Experimental study of the shear behavior of concrete-rock interfaces under static and dynamic loading in the context of low confinement stress

Abstract

Modified static and dynamic shear tests are introduced to study the shear behavior of concrete-rock interfaces under static and dynamic loading in the context of low confinement stresses. Static and dynamic shear tests of concrete-sandstone and concrete-granite interfaces are performed using these techniques. Three levels of interface roughness are considered: smooth, bush-hammered, and rough rock surfaces. The results of these tests show that in both static and dynamic regimes, the shear evolution of concrete-rock interfaces can be described according to three successive stages: the shear stress accumulation, the shear slip, and the residual shear stress stage.

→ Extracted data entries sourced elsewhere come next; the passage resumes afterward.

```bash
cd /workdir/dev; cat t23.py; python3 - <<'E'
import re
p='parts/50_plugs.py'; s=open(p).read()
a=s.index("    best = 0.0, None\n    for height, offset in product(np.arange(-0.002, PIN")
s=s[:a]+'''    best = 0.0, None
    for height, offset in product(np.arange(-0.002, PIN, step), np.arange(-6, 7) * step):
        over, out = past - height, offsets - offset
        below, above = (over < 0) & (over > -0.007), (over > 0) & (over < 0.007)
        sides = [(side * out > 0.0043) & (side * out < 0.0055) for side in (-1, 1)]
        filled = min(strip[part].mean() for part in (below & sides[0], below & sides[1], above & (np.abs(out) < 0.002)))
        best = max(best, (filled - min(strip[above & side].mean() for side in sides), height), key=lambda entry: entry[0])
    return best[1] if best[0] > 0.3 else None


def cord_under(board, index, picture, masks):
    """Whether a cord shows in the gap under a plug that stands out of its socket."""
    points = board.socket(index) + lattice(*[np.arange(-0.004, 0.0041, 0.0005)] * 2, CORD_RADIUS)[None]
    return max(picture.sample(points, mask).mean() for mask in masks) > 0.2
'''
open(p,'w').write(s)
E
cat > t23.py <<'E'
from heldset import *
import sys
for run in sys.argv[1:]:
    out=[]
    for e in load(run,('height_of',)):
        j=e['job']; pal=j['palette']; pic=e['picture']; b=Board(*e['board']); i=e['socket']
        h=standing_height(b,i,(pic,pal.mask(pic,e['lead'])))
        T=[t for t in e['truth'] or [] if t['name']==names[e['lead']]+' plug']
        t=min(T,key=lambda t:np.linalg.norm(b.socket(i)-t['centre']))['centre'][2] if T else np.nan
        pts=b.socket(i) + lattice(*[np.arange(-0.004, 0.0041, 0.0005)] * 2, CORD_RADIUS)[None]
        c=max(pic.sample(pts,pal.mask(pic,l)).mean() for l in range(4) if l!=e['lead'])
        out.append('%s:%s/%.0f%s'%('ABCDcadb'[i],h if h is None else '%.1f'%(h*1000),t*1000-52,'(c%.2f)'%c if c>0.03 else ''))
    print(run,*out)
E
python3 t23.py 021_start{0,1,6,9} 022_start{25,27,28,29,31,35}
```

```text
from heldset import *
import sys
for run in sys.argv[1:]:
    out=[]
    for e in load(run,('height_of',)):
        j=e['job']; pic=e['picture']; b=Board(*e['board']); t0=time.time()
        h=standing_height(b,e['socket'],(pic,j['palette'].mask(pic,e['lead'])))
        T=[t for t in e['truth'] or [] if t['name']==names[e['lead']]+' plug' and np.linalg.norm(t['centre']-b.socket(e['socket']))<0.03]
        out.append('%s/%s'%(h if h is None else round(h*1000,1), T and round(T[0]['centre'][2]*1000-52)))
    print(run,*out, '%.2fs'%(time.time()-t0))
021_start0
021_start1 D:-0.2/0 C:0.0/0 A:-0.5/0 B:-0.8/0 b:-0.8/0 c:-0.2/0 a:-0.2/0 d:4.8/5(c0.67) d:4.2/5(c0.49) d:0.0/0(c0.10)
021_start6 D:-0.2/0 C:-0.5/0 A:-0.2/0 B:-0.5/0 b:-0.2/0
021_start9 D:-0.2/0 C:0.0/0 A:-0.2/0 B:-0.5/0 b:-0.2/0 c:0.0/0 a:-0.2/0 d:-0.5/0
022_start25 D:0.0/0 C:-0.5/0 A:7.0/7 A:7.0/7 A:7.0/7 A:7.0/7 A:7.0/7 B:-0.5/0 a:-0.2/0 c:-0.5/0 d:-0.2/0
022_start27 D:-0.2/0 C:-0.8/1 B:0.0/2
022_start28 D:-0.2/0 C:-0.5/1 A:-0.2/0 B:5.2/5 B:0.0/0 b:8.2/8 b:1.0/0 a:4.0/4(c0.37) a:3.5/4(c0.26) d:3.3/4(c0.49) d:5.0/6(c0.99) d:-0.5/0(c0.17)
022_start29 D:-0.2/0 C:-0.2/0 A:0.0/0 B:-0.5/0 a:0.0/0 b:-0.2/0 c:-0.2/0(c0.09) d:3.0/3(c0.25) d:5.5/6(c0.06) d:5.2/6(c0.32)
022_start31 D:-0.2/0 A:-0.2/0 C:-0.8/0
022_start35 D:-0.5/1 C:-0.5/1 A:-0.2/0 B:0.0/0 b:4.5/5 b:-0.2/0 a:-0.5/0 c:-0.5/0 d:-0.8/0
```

The main parameters driving the shear process are the concrete-rock bonds, the interface roughness, and the residual friction. However, unlike in the static shear evolution, in the dynamic shear evolution, the concrete-rock bonds and the roughness seem active in the shear stress accumulation stage. Furthermore, the correlation between the shear strength and the normal stress is stronger in static than dynamic conditions. The significance of the normal stress on the dynamic shear strength appears more important in rough concrete-granite interfaces than in the other two interfaces. Lastly, the dynamic peak shear strengths of all the interfaces tested are three to four times higher than their static counterparts.